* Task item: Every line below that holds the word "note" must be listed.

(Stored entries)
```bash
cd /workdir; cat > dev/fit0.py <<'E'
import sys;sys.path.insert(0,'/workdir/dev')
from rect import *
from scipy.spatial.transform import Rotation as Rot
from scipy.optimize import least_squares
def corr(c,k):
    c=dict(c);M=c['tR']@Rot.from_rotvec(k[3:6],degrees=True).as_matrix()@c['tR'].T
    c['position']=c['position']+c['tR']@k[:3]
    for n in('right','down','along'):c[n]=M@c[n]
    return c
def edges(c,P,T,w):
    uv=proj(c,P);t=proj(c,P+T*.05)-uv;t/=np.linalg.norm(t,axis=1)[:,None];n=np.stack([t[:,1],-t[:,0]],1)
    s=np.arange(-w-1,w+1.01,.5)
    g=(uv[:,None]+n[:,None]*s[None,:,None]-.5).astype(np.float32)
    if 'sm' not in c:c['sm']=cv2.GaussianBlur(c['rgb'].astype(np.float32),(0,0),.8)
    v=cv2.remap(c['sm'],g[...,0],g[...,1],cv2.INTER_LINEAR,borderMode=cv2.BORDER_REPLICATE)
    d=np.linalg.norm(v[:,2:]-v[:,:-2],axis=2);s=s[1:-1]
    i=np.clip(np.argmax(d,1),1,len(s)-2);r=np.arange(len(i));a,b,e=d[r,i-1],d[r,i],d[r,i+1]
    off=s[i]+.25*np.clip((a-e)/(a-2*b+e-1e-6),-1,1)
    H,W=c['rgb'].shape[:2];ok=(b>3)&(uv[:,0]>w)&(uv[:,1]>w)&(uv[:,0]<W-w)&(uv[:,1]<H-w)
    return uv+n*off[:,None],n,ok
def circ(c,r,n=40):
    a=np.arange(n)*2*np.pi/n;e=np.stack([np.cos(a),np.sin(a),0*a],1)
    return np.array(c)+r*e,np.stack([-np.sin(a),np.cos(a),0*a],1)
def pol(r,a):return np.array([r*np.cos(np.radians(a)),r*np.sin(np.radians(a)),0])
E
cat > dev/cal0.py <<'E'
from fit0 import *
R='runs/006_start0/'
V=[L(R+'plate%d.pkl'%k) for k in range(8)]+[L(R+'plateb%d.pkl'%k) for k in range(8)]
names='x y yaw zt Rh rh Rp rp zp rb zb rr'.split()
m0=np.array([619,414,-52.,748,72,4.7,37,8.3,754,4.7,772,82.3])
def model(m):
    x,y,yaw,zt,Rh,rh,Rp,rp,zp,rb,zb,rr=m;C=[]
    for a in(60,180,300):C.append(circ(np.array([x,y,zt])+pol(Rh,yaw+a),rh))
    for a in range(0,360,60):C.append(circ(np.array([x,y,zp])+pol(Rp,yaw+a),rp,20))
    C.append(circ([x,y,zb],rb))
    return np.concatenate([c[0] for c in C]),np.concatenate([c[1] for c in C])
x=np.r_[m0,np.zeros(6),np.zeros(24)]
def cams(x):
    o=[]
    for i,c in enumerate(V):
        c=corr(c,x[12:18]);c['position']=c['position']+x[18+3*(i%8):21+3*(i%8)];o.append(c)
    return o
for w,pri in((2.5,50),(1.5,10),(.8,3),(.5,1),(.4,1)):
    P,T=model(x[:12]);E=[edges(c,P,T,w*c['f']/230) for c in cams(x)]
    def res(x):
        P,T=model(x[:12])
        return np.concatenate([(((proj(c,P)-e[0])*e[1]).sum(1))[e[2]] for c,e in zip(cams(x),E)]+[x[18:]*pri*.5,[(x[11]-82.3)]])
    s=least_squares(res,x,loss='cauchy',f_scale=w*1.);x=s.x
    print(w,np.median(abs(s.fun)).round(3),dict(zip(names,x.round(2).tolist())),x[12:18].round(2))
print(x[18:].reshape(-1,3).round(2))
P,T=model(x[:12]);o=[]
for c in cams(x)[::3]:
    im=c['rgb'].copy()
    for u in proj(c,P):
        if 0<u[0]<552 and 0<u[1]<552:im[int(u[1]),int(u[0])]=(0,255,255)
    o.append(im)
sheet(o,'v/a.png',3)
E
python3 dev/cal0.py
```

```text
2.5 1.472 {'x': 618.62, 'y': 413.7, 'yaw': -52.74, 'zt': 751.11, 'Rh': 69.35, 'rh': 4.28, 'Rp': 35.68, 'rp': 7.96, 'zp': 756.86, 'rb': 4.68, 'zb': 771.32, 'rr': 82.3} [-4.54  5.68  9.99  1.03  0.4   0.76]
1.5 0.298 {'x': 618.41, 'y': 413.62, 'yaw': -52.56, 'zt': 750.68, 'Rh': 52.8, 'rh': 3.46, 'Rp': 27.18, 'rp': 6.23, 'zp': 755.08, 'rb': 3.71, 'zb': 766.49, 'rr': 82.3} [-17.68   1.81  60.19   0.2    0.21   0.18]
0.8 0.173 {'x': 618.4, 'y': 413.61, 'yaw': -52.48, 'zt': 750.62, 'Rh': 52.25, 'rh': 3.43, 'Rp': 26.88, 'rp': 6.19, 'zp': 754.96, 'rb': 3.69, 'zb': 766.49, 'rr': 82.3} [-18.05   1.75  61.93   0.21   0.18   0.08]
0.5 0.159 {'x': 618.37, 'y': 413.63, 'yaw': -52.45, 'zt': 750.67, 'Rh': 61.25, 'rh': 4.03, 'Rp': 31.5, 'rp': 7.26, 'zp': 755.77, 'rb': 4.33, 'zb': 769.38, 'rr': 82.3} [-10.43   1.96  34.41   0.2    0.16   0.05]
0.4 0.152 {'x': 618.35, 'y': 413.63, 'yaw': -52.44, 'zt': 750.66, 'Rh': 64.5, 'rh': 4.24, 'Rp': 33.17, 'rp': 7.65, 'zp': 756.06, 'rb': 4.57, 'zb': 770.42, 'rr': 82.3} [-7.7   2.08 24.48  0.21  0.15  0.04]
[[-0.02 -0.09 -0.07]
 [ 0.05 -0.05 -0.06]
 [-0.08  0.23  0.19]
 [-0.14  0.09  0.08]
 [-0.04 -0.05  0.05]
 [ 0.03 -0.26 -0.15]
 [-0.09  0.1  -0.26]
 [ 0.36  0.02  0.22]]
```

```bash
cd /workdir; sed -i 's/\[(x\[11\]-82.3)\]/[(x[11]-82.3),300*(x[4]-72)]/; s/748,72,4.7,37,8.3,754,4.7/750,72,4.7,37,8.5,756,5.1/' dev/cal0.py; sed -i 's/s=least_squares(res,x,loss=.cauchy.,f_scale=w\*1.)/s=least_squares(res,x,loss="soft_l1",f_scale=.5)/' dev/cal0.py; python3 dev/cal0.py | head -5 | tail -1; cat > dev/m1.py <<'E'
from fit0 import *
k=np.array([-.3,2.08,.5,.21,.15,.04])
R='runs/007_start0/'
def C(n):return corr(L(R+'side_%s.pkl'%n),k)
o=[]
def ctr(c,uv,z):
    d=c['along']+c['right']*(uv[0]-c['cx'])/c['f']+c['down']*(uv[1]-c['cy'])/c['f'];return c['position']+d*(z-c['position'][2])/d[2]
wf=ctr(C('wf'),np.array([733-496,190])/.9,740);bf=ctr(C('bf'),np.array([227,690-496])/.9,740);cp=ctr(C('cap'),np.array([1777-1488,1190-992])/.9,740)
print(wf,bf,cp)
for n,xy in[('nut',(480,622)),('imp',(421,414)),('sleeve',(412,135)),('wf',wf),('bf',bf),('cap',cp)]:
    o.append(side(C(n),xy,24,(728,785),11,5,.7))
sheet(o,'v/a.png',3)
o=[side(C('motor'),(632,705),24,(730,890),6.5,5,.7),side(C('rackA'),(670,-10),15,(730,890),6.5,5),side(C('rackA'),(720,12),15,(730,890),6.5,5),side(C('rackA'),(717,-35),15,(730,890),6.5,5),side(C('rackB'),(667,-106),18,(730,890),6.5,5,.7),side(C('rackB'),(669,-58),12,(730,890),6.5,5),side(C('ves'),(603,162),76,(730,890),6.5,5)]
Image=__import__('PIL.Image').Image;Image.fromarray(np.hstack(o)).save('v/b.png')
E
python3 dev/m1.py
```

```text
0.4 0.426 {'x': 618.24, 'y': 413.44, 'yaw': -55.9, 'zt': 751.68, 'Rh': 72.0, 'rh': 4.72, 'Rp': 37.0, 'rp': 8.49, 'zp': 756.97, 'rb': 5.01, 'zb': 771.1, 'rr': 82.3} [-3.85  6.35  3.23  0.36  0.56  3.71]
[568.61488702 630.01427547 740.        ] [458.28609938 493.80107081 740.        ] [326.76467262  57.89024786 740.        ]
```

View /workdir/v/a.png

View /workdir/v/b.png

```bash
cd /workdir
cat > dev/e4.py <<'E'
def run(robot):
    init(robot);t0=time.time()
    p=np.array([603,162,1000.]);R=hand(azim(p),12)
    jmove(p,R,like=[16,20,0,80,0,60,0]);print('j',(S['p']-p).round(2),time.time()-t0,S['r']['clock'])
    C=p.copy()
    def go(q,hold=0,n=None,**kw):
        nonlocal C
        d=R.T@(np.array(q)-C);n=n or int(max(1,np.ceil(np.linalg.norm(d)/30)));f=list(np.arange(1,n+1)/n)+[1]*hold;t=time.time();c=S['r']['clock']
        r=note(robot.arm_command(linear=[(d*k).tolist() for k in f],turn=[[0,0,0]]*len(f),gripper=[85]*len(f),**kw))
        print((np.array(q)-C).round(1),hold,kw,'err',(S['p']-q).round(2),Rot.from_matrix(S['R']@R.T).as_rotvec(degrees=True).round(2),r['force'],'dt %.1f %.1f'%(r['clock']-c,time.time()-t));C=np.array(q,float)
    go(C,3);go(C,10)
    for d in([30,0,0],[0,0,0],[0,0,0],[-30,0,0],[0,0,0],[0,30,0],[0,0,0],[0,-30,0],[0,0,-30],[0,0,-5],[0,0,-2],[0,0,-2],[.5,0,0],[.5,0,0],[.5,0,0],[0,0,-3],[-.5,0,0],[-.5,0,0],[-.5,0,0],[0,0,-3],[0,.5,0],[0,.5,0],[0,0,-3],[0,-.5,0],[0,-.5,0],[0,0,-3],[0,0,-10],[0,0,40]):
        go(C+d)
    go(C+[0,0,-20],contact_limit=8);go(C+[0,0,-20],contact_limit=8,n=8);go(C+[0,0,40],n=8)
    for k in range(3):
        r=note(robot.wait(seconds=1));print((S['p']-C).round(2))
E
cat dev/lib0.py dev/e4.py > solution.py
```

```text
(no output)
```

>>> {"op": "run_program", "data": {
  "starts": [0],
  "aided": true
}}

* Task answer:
        r=note(robot.arm_command(linear=[(d*k).tolist() for k in f],turn=[[0,0,0]]*len(f),gripper=[85]*len(f),**kw))
        r=note(robot.wait(seconds=1));print((S['p']-C).round(2))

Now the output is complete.